Единственными просветами в этом жалком существовании бывали минуты, когда мой покровитель Николас Доуни подзывал меня к себе и, покрывая нежными поцелуями, усаживал к себе на колени. Больше всего он любил целовать меня в шею, рядом с родимым пятнышком. Когда я со вздохом прижимался к нему, его быстро охватывало возбуждение, и он, сорвав с меня одежду, овладевал моим покорным телом. Я очень привязался к Николасу и со временем пришел к тому, что стал с радостью и нетерпением ожидать нашей следующей интимной встречи. Прошло несколько месяцев, и я уже стал его преданным рабом. Теперь я жил только ради его поцелуев и был готов на все, чтобы доставить ему удовольствие.
Когда он покинул школу, чтобы поступить в Оксфордский университет, я больше недели не мог уснуть — стоило мне закрыть глаза, как меня начинали душить рыдания.

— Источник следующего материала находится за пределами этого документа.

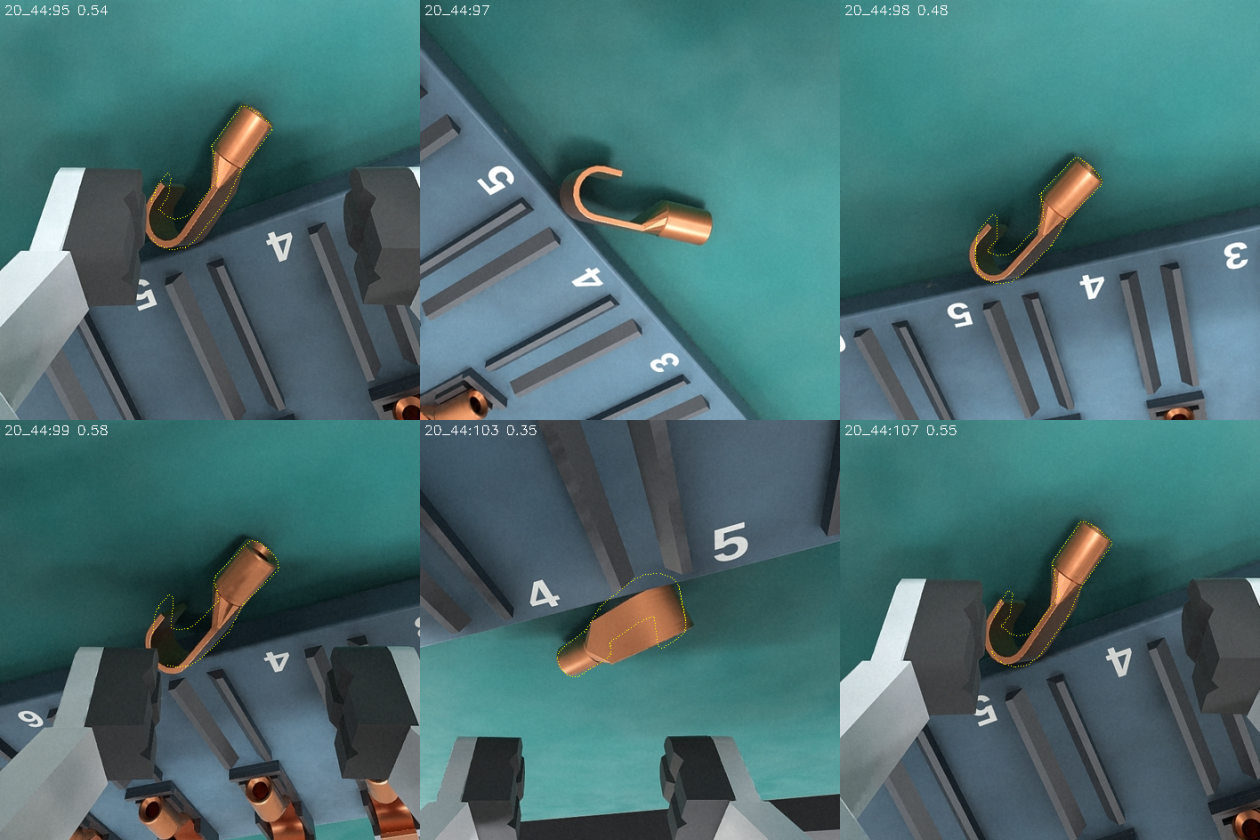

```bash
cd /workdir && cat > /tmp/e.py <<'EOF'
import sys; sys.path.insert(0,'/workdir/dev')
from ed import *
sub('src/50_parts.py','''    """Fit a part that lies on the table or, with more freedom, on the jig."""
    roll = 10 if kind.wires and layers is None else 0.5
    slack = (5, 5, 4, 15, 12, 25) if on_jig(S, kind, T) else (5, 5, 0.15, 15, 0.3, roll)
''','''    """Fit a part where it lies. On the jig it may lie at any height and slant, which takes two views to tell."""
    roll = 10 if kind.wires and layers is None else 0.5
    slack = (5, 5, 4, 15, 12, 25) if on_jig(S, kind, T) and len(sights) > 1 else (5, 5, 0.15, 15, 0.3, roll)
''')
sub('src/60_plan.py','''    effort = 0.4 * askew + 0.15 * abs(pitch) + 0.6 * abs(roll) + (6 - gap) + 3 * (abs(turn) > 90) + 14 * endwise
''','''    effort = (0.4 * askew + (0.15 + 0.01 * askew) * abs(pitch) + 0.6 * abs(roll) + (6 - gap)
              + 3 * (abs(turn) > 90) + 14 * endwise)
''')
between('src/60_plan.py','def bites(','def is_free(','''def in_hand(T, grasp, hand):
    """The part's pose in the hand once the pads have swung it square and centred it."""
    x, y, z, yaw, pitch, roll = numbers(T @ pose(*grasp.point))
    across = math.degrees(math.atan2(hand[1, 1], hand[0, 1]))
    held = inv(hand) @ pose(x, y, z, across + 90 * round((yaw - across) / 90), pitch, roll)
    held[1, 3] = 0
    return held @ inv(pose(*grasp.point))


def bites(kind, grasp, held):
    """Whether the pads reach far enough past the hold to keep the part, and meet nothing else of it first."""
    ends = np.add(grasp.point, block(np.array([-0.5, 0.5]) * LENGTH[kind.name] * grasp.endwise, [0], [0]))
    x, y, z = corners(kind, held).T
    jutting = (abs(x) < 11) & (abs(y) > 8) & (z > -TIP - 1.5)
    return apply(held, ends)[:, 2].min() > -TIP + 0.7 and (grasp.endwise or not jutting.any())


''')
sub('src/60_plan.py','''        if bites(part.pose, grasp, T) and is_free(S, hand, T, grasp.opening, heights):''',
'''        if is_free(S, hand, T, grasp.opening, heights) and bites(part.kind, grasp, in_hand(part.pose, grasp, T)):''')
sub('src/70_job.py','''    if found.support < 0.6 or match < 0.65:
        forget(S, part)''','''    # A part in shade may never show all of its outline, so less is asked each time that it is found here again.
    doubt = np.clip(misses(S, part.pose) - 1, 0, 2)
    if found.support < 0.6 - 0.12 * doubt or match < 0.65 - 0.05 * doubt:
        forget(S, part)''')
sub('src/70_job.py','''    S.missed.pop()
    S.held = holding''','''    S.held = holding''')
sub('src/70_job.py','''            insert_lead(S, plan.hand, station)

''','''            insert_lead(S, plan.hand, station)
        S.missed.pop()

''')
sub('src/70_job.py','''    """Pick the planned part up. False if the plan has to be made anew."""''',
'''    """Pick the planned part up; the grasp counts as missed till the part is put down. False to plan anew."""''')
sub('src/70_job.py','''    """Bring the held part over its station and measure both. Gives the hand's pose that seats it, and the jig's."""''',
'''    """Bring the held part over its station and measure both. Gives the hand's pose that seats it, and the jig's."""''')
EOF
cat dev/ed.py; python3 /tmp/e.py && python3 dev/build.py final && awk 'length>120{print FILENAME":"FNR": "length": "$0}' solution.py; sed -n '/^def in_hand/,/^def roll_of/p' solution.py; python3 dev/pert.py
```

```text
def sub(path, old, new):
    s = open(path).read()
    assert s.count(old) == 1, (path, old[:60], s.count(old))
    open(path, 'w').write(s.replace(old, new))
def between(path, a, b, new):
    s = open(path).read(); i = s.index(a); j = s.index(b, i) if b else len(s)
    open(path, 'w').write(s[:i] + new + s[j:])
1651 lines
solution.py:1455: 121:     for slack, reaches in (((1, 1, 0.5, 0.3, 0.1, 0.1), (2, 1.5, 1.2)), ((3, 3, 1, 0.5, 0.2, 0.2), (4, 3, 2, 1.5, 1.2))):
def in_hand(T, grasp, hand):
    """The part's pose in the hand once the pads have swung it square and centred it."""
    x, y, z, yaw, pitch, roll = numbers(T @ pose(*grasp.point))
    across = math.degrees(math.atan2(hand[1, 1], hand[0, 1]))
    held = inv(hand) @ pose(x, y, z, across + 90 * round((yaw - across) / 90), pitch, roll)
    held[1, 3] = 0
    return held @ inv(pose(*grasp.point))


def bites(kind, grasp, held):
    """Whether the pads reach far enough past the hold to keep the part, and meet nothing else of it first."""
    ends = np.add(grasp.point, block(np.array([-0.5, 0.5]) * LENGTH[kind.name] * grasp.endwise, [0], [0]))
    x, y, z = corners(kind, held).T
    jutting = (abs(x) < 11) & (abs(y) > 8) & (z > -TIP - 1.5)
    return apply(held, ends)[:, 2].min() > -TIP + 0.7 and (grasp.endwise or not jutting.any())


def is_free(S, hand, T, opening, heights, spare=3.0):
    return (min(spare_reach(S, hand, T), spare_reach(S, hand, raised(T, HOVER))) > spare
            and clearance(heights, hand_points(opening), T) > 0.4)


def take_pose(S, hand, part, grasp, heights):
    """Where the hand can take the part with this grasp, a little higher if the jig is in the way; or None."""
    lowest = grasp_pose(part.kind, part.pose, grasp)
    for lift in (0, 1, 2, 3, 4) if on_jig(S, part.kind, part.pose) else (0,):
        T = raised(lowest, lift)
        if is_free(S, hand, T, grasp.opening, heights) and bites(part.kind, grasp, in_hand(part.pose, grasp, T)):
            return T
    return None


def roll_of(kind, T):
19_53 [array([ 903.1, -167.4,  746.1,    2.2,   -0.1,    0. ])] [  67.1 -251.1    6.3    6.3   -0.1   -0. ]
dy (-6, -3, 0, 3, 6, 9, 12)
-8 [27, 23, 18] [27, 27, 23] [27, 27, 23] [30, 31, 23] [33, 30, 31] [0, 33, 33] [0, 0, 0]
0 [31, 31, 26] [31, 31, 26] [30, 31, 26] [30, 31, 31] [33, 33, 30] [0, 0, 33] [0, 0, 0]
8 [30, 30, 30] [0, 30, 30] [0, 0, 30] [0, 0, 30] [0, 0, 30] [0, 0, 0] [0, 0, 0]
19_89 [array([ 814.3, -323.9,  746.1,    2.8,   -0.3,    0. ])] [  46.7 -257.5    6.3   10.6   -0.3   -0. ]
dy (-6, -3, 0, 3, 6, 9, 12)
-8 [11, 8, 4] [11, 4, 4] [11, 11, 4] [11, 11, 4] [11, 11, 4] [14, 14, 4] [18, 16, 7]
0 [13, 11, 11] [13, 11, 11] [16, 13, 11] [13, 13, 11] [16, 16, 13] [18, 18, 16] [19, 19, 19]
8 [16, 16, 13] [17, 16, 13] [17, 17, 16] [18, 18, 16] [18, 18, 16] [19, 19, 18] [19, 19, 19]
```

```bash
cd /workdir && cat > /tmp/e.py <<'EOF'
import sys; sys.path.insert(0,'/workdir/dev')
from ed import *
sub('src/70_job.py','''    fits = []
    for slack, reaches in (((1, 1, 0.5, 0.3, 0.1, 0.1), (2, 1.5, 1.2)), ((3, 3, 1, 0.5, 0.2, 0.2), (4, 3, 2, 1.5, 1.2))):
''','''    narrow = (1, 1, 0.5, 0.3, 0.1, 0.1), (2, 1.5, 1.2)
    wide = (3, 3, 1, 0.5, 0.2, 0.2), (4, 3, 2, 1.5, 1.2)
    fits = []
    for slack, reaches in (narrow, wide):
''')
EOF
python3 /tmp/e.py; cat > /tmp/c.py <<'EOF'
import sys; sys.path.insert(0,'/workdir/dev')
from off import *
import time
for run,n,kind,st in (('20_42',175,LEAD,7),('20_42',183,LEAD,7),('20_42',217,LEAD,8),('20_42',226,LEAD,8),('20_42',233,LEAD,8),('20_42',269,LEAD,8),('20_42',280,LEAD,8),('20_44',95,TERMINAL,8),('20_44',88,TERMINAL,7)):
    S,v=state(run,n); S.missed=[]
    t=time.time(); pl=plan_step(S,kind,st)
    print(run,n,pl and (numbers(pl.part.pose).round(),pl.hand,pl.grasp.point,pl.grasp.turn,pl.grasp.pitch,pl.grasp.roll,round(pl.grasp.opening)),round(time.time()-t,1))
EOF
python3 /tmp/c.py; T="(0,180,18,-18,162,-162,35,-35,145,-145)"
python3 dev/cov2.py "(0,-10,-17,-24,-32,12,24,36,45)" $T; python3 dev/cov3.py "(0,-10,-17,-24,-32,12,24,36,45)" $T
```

Когда же я в свою очередь поступил на первый курс того же университета, то узнал, что он закончил обучение за год до этого и уже получил офицерский чин в гренадерской гвардии.
В Оксфорде я стал восторженным театралом и постоянным участником университетского театрального общества. Поначалу я помогал в подготовке спектаклей в качестве рабочего сцены, а со временем стал получать небольшие роли в постановках общества. Постепенно я стал все глубже погружаться в околотеатральную жизнь, совсем забросил занятия и чуть ли каждый вечер проводил в лондонских театрах. Сцена настолько поглотила меня, что я решил, что это моя судьба и должен посвятить театру свою жизнь.
Целыми днями я читал пьесы и писал рецензии на те спектакли, что мне удавалось посмотреть. Мои статьи публиковали очень редко, но когда какая-нибудь из них все же появлялась в печати, я чувствовал огромную гордость и волнение.
Так, без особых перемен и безумств, обычно свойственных юности, продолжалась моя жизнь, пока я не дожил до последнего курса. На летние каникулы я приехал в родовое имение и целые дни проводил дома, отчаянно скучая и не зная, чем себя занять. Однажды, бродя по усадьбе, я заглянул на конюшню и заметил там молодого грума. У этого юноши были лицо и фигура античного бога. Ни он, ни я ничего не сказали друг другу, но взгляд иногда способен выразить большее, чем пространное признание… С тех самых пор, как я в последний раз видел Николаса Доуни, я не испытывал такого сильного желания и возбуждения. После того как судьба разлучила меня с Николасом, я держался особняком, ни с кем не завязывая близкой дружбы и отклонял все попытки своих приятелей к более тесному общению. Вожделение и похоть, которые я прочитал в обращенном на меня взгляде юноши, поразили мое воображение, я задрожал, повернулся и быстро зашагал к дому, решив впредь избегать опасного соседства с конюшней.